Sunday, July 2, 2017

Adapting Jules Verne for radio: AROUND THE WORLD IN EIGHTY DAYS

Around the World in Eighty Days by Jules Verne, dramatized by Terry James (1991).  Dir. Janet Whittaker.  Perf. Leslie Phillips, Jim Broadbent, Diana Quick.  BBC Radio 4 Extra, 19-22 Jun. 2017.

After listening to this colorful dramatization of the Verne classic, I understood the novel’s debt to classic picaresque adventures such as Don Quixote.  Phineas Fogg (Leslie Phillips) and Passepartout (Yves Aubert) are the Quixote and Sancho Panza figures, while Princess Aouda (Diana Quick) is Dulcinea.  Sergeant Fix (Jim Broadbent) is the classic fly in the ointment, pursuing Fogg worldwide but failing to arrest him, despite valiant efforts to obtain a warrant to do so.

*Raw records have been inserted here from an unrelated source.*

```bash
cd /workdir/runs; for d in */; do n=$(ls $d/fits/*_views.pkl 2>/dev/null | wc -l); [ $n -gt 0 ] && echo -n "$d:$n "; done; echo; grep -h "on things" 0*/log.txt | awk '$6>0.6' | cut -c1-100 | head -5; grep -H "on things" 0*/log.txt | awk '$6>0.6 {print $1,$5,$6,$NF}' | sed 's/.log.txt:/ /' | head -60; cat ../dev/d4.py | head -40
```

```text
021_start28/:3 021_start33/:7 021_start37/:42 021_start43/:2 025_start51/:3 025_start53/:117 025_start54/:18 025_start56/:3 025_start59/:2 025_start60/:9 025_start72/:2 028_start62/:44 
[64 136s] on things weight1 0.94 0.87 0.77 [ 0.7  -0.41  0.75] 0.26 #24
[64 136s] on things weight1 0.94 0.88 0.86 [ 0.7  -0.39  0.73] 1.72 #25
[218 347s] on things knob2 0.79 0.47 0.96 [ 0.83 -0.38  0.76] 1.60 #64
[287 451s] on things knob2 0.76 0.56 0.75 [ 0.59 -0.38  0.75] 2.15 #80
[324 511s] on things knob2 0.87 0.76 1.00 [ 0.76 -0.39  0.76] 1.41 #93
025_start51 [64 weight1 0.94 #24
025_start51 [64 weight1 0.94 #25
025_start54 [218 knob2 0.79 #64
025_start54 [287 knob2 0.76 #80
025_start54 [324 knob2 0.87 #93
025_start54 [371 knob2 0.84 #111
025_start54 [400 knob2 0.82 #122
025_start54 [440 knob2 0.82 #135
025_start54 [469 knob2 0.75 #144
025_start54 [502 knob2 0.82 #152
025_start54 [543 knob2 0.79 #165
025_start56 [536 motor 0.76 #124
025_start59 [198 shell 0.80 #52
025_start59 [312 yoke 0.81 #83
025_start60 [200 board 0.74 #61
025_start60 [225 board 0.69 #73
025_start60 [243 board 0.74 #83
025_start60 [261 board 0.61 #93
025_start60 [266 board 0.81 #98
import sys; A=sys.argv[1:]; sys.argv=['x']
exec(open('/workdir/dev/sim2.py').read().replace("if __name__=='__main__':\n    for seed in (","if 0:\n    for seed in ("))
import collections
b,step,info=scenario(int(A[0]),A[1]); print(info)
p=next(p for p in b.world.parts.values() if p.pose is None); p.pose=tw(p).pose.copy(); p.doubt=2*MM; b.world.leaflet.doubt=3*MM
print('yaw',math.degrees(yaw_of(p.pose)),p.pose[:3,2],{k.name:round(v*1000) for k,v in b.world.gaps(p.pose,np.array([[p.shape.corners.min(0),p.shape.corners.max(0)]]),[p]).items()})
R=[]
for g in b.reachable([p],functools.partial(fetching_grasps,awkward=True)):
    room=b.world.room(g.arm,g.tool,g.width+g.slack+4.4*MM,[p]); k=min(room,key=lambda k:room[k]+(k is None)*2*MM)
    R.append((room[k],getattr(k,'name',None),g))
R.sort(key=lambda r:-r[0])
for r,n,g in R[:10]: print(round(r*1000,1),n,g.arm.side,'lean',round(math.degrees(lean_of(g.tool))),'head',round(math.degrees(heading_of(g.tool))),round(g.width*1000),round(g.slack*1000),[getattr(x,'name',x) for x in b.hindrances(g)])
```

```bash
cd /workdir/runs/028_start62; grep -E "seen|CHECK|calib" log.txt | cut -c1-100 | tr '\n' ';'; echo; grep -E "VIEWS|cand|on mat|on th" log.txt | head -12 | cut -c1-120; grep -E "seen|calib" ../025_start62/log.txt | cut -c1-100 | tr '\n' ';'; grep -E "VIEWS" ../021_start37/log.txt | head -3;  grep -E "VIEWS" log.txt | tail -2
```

In truth the story of pure hokum, dramatizing late Victorian English attitudes to other countries with wry humor.  Verne conceived Fogg as a curious middle-aged man of the confirmed bachelor variety, apparently indifferent to everything and everyone and obsessed with the idea of arriving in different ports on time.  It does not matter whether he is in India, Hong Kong, or the United States; he believes that everything can be bought and sold for his benefit.  In the modern era he might be perceived as a classic supporter of the current government.  Leslie Phillips plays him with Rex Harrison-like suavity, but his air of nonchalance is abruptly disturbed by Aouda’s presence.  To his evident astonishment Fogg discovers that he has amorous feelings for her; and the two finish the adaptation by marrying.  So much for the ice-cool Englishman.

Passepartout is played by Aubert as a rubber-ball like figure, whose capacity to overcome adversity is apparently limitless.  Some of his adventures are explicitly comic (such as when he joins a group of Chinese acrobats to make money), but he remains faithful to his “Master” throughout, even though he finds some of Fogg’s mannerisms distinctly eccentric.  A French author looks at the English, and considers them very strange.

Janet Whittaker’s production advances through two parallel narratives, delivered directly to listeners by Passepartout and Fix.  Passepartout keeps a journal; Fix his police officer’s notebook.  When these two documents are used as material to keep the ship’s engine going on the final trip back from New York to Liverpool, Princess Aouda takes over the narration.  The technique of direct address helps us to understand the characters’ attitudes to what seems a ludicrous undertaking.  Despite Fogg’s inexhaustible energy, the idea of traveling the world in eighty days seems preposterous.  It is a tribute to the characters’ resilience that the three narratives gradually alter in tone, as Passepartout and Fix realize that the feat will be completed, whatever the cost.

The four parts are constructed as a series of picaresque episodes linked with electronic music from Wılfredo Acosta that gives an otherworldly atmosphere to the production.  The attitudes and social mores might be explicitly Victorian, but the tale is a wish-fulfillment fantasy, a testament to human ingenuity and to three indomitable spirits.